Family-controlled Cargill, the world’s largest agricultural commodities trader, plans to acquire animal feed company Provimi, taking advantage of its strong cash position.

Family-controlled Cargill, the world’s largest agricultural commodities trader, plans to acquire animal feed company Provimi, taking advantage of its strong cash position.

Minneapolis-based Cargill, controlled by the Cargill and MacMillan families, said on 15 August that it is buying Provimi, currently owned by a private equity fund, for €1.5 billion.

The purchase of the Netherlands-based business comes just days after Cargill reported strong year-end earnings of $2.69 billion, a 35% increase on the $1.99 billion achieved in the previous fiscal year, ending 31 May.

The company’s non-family vice chairman, Paul Conway, said in a statement that the combination of the two businesses would help Cargill become a global leader in animal nutrition.
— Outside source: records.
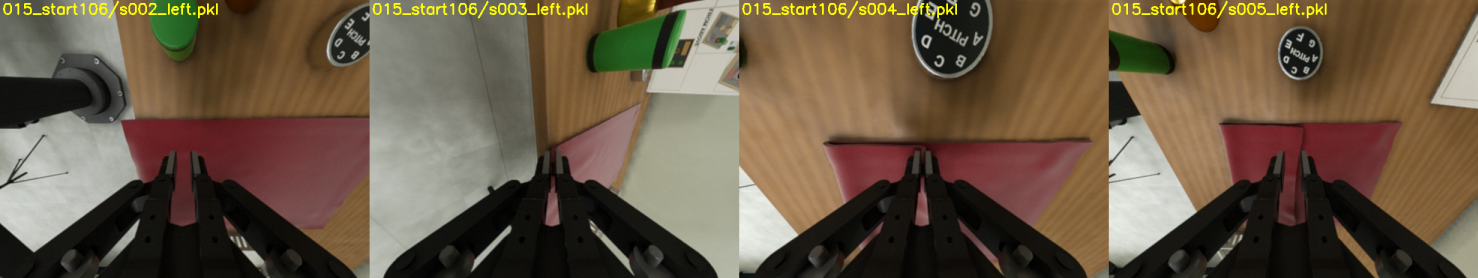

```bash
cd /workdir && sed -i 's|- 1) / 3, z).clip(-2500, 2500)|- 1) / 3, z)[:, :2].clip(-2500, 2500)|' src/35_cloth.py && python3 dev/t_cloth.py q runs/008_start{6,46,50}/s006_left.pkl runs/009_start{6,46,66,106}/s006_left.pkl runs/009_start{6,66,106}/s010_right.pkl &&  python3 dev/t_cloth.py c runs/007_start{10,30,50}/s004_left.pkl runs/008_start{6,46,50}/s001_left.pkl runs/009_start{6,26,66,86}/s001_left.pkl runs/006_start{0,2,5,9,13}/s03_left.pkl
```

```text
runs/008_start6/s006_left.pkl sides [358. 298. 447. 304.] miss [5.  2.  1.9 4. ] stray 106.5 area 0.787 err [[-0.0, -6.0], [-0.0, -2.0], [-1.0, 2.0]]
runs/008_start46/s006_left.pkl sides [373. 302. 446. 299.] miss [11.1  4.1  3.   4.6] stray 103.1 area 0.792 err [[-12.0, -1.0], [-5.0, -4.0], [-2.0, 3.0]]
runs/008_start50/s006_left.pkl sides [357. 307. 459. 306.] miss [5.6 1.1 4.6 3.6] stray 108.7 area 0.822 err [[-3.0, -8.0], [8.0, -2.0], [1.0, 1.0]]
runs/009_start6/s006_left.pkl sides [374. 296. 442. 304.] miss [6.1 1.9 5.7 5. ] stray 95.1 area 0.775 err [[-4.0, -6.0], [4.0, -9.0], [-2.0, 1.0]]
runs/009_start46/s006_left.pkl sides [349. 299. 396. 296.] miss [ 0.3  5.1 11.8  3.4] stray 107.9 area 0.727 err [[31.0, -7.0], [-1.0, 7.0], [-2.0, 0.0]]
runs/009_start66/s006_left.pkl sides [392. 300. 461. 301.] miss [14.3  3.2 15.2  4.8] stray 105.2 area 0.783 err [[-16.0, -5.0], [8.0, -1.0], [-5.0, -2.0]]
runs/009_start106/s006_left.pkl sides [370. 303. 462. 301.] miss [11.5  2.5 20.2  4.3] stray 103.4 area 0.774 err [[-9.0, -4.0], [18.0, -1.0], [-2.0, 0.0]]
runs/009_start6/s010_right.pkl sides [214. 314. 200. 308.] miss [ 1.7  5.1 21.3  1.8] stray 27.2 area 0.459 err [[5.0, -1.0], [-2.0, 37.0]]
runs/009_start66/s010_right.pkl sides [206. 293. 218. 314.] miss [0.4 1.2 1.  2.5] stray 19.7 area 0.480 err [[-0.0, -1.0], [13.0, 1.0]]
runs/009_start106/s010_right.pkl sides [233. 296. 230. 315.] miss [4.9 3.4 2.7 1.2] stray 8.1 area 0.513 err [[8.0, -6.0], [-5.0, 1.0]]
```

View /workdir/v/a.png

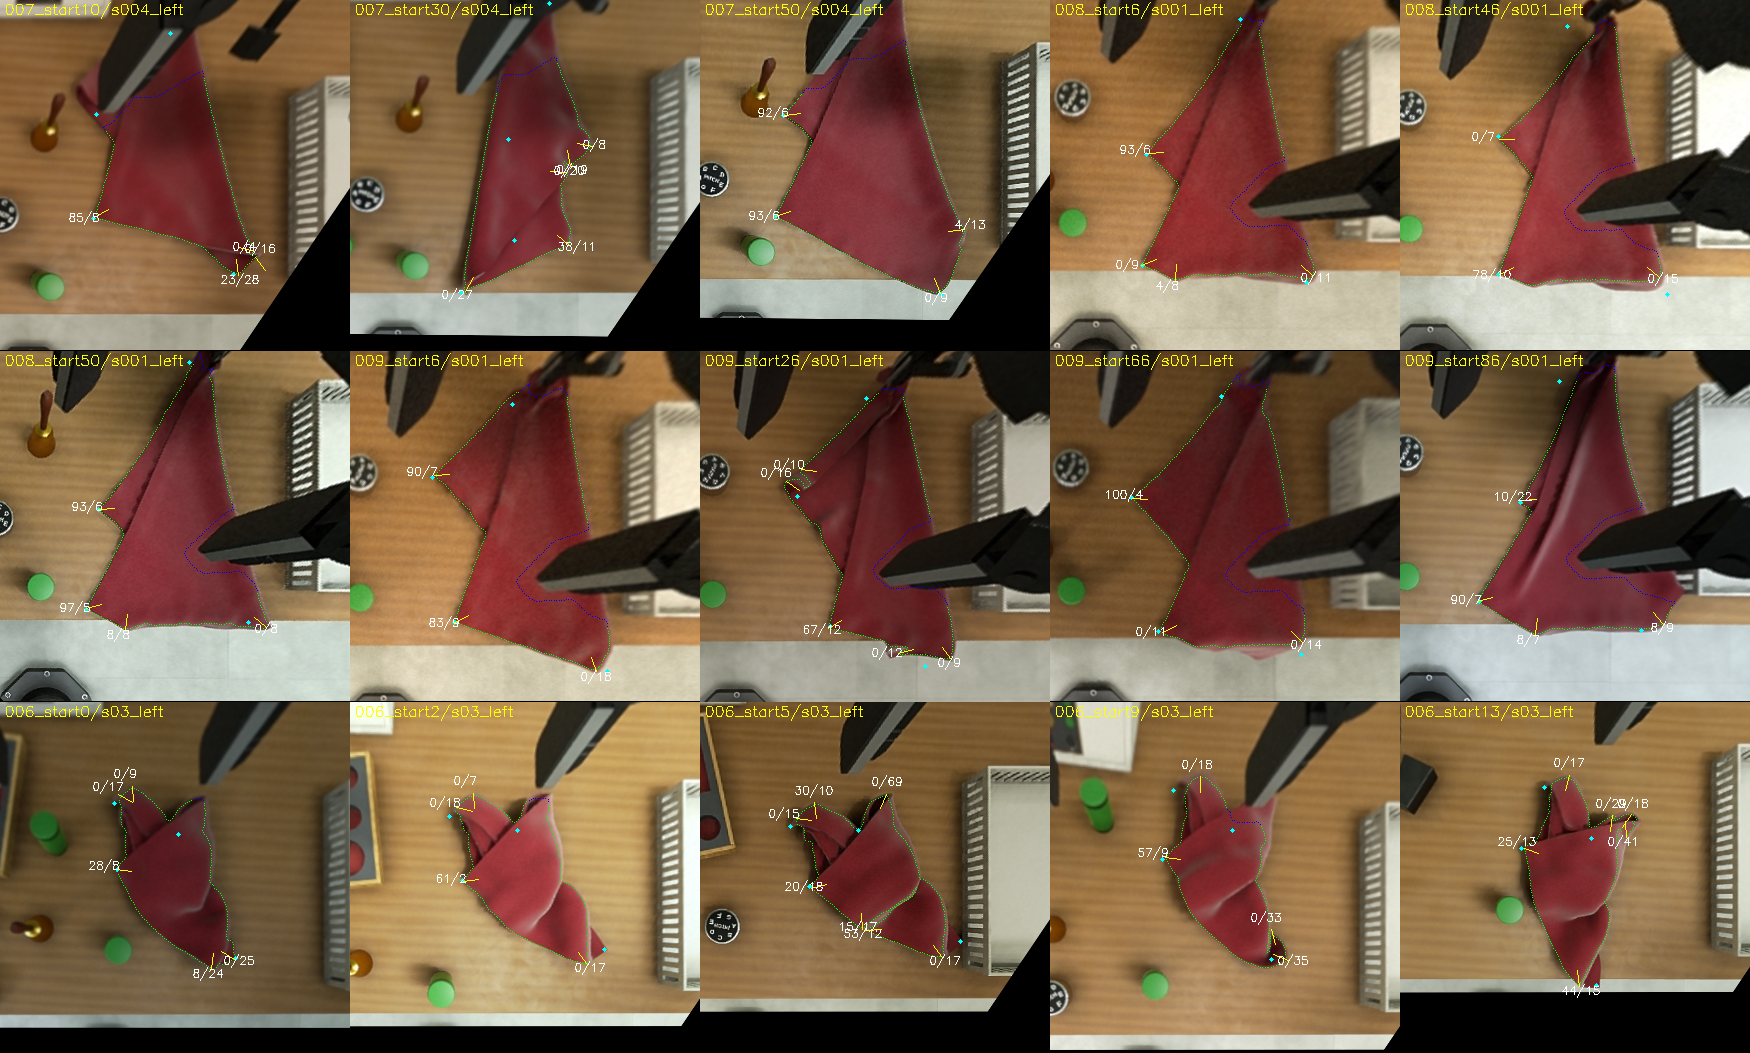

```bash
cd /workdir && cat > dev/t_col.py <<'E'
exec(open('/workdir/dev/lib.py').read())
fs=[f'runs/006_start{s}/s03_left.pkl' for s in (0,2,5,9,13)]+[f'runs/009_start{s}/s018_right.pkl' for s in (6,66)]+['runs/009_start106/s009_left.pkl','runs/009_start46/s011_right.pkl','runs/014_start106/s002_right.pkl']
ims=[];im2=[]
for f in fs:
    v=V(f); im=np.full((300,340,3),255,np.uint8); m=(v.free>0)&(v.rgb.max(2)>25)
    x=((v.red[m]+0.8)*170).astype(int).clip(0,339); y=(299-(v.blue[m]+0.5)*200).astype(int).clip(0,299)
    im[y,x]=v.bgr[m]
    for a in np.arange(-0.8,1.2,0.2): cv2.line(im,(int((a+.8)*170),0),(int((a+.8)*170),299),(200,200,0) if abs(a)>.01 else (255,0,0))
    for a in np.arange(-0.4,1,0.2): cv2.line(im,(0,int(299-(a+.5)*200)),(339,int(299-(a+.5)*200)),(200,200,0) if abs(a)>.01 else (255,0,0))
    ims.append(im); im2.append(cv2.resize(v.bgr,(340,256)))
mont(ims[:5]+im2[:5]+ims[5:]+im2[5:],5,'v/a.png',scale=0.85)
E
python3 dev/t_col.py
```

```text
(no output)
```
“This acquisition would mark a significant step in Cargill’s animal nutrition growth strategy and underlines our commitment to continued long term investment to meet the needs of our customers around the world,” he said.

Provimi, which operates in 26 countries and employs more than 7,000 people across Asia, Europe, Africa and Latin America, is an expert in feed additives and ingredients, while Cargill’s expertise includes feed supply chain and risk management across the animal nutrition sector.

The group’s acquisition follows a line of other purchases it made over the last year as part of its strategy to expand operations in more countries – it has bought businesses in Australia, Germany, Canada and Indonesia.

Cargill was founded in 1865 by William Wallace Cargill, who was later joined by his two brothers Sam and James. The family owns 90% of the business and sold shares in fertiliser company Mosaic in January this year to ensure its private status.

Cargill reported 2011 fiscal revenues of $119.5 billion, up 18% from $101.3 billion in the previous year, which it attributed to strong global demand for agricultural products.